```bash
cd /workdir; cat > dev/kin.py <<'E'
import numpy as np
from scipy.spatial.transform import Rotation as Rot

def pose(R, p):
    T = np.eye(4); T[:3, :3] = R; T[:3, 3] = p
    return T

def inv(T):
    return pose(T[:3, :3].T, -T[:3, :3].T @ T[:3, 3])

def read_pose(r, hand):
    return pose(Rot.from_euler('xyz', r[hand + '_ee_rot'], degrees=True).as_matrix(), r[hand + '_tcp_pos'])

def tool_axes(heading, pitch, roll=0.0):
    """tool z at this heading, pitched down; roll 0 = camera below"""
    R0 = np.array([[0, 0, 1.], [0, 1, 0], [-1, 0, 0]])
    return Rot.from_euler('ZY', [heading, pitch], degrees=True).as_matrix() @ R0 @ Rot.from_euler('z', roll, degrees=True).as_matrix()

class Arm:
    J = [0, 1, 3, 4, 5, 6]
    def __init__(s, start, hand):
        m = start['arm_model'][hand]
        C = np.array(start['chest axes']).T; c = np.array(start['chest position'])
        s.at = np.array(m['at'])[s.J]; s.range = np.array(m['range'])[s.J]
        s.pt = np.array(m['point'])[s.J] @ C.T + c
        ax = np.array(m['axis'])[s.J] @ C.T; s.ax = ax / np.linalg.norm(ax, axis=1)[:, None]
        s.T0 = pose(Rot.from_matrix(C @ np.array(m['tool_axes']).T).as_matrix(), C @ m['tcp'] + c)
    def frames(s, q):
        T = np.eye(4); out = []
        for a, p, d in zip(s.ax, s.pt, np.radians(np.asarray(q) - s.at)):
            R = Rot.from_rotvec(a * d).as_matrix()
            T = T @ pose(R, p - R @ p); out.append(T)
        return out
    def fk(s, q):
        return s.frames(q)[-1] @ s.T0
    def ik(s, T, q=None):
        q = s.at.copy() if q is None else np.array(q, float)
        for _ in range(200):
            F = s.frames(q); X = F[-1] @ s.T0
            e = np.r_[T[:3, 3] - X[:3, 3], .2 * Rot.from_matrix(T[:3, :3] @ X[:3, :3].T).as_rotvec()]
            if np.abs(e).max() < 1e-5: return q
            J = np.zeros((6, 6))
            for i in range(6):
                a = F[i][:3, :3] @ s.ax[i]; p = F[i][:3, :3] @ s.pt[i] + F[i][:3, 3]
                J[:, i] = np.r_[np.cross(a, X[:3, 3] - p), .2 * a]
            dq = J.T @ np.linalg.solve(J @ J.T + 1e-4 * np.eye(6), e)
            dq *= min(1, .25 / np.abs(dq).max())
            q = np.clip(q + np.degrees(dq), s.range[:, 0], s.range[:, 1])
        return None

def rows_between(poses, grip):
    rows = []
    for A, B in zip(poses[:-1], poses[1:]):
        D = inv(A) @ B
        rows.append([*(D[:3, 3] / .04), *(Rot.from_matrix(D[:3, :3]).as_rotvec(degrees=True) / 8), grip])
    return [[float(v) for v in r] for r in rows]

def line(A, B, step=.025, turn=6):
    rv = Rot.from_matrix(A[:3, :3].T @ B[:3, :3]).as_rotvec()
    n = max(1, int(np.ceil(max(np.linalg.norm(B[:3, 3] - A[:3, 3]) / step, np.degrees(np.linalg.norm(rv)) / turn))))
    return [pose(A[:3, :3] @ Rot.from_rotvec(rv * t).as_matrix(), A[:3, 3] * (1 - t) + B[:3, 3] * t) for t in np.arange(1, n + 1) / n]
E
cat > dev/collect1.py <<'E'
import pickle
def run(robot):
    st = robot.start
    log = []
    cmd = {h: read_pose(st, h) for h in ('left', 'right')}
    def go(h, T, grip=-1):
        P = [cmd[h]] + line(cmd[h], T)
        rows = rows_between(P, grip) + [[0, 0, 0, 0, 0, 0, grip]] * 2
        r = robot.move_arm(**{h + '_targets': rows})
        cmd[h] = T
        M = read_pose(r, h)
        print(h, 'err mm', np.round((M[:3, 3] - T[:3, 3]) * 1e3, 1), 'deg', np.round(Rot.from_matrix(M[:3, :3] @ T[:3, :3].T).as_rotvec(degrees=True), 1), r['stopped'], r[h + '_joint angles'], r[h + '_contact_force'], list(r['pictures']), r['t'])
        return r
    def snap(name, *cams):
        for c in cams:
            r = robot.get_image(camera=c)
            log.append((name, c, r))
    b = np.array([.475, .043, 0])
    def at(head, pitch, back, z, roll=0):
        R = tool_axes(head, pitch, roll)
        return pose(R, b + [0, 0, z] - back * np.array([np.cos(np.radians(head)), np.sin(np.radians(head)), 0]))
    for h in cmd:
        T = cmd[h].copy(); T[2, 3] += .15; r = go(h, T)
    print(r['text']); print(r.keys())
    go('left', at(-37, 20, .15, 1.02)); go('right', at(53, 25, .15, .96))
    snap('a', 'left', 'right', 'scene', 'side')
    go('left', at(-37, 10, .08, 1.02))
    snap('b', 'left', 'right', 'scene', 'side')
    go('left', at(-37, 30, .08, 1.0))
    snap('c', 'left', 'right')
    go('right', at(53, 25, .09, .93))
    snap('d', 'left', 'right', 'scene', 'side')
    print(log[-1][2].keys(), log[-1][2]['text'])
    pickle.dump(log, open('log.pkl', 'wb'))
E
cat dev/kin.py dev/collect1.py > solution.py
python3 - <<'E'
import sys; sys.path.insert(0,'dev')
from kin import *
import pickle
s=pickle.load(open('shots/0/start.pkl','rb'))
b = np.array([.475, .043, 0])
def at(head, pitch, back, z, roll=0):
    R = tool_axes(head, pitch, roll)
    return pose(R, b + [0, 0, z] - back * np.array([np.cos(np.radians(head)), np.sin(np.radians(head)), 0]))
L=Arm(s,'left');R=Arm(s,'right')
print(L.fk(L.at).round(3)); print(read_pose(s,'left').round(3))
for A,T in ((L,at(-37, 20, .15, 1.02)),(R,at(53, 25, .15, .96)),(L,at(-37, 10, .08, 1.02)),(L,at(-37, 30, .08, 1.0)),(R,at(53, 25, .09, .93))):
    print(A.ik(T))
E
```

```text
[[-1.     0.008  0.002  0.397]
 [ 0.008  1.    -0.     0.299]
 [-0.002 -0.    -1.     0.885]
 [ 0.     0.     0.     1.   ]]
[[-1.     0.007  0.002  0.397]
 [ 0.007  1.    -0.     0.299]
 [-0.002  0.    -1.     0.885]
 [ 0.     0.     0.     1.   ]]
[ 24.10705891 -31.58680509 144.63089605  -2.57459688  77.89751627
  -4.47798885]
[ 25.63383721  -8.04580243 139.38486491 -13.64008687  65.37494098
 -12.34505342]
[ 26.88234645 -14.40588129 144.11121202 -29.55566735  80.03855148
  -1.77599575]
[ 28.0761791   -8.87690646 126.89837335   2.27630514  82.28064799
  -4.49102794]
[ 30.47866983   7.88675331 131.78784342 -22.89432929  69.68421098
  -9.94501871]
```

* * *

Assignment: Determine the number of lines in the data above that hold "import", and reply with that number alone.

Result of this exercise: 6